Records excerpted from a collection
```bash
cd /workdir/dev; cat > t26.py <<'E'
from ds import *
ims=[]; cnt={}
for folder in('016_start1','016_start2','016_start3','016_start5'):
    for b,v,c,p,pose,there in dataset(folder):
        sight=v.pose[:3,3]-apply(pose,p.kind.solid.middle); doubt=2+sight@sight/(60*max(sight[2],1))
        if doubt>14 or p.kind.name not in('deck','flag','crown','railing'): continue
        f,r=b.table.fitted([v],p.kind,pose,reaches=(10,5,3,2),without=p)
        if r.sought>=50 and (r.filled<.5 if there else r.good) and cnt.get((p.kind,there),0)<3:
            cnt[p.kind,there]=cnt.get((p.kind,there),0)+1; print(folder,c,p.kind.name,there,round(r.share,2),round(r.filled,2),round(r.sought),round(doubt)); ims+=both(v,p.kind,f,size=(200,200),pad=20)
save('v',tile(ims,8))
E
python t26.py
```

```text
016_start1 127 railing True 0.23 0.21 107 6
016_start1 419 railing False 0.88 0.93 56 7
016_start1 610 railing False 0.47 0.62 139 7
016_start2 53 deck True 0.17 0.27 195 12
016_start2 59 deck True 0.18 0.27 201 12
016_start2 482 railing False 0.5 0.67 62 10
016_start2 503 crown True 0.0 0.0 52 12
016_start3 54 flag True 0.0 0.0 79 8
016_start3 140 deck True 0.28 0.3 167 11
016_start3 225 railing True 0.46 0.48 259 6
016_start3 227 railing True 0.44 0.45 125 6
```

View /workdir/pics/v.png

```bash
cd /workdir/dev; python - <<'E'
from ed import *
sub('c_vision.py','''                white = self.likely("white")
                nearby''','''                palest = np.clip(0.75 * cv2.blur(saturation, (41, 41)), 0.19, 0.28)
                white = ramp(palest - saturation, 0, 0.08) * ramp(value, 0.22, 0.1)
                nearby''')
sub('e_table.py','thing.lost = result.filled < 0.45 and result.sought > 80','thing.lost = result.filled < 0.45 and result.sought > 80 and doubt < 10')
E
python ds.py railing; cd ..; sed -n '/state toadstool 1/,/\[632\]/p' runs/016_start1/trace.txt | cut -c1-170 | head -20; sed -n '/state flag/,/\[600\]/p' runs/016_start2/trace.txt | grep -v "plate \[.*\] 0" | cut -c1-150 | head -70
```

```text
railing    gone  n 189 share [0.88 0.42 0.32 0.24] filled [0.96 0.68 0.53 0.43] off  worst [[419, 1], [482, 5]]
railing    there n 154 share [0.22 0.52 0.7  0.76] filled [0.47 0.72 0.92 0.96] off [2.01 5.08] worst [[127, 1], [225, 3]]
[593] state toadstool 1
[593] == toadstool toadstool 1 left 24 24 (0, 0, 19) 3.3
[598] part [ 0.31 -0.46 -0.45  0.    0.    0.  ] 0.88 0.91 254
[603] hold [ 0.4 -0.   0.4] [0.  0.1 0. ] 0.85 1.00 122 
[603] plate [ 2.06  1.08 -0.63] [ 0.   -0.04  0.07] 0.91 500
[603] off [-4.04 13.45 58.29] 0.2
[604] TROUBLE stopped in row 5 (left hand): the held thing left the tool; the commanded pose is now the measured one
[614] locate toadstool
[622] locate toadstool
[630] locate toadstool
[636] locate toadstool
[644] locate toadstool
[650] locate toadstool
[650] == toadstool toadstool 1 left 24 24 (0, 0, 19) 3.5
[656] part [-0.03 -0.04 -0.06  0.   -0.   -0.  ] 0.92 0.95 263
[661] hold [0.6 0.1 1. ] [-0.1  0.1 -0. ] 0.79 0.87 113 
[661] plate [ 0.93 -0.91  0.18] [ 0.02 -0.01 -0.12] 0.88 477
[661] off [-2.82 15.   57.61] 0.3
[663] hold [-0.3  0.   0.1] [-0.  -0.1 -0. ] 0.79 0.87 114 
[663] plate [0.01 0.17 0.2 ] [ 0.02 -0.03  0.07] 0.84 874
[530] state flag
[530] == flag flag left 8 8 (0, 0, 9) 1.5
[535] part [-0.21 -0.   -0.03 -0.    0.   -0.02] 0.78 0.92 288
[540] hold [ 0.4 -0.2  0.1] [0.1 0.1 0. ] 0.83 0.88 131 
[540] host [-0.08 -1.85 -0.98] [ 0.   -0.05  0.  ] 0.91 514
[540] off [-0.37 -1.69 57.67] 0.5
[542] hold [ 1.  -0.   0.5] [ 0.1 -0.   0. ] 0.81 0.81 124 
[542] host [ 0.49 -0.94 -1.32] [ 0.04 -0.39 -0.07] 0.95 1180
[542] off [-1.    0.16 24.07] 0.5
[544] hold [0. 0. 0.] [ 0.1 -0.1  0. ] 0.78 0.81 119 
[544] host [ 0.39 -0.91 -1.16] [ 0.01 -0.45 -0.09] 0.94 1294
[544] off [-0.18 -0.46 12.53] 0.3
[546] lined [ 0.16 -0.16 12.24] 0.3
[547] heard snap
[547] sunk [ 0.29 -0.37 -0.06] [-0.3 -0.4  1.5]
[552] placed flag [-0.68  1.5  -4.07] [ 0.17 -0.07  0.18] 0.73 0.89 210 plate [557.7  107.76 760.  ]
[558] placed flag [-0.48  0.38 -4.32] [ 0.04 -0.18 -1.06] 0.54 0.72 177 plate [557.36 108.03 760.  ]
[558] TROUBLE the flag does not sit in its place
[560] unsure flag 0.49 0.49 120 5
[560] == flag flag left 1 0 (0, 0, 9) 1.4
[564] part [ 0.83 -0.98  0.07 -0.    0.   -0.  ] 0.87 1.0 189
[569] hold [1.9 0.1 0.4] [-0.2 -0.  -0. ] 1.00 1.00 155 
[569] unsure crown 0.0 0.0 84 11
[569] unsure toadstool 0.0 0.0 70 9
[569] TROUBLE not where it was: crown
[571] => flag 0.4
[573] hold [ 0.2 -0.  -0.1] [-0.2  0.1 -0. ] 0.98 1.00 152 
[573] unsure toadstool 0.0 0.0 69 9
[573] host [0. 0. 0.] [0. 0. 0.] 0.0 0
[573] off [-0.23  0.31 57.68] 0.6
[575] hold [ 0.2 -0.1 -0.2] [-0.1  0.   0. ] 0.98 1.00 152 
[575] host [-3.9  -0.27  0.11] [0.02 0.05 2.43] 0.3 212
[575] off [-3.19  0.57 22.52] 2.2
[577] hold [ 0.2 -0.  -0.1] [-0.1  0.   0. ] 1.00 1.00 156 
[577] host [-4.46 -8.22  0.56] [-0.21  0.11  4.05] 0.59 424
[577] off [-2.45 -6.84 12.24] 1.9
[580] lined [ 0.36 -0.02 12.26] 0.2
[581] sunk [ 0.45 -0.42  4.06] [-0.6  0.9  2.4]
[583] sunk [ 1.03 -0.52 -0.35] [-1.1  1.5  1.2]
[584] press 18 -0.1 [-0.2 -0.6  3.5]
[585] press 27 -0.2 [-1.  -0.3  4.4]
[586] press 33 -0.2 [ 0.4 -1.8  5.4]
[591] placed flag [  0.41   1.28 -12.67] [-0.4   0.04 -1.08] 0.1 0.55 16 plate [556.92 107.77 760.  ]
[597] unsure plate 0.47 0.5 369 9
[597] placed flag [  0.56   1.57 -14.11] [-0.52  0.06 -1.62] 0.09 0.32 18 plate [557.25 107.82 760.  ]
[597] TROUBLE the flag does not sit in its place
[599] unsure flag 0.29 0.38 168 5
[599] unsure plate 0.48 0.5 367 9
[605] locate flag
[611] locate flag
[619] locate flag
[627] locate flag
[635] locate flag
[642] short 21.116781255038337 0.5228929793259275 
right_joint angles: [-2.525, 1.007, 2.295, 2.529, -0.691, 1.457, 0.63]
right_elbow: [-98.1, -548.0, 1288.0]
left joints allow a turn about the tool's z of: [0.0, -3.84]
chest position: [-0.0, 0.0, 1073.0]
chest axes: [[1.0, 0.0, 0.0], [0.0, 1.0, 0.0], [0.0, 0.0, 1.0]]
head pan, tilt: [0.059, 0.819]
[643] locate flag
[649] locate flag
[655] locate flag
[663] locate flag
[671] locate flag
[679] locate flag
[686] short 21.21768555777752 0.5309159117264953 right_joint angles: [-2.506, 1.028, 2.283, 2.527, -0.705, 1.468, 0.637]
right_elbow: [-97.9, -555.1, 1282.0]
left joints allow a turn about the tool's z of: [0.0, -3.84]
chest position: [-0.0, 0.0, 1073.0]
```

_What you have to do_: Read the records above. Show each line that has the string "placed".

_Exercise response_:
[552] placed flag [-0.68  1.5  -4.07] [ 0.17 -0.07  0.18] 0.73 0.89 210 plate [557.7  107.76 760.  ]
[558] placed flag [-0.48  0.38 -4.32] [ 0.04 -0.18 -1.06] 0.54 0.72 177 plate [557.36 108.03 760.  ]
[591] placed flag [  0.41   1.28 -12.67] [-0.4   0.04 -1.08] 0.1 0.55 16 plate [556.92 107.77 760.  ]
[597] placed flag [  0.56   1.57 -14.11] [-0.52  0.06 -1.62] 0.09 0.32 18 plate [557.25 107.82 760.  ]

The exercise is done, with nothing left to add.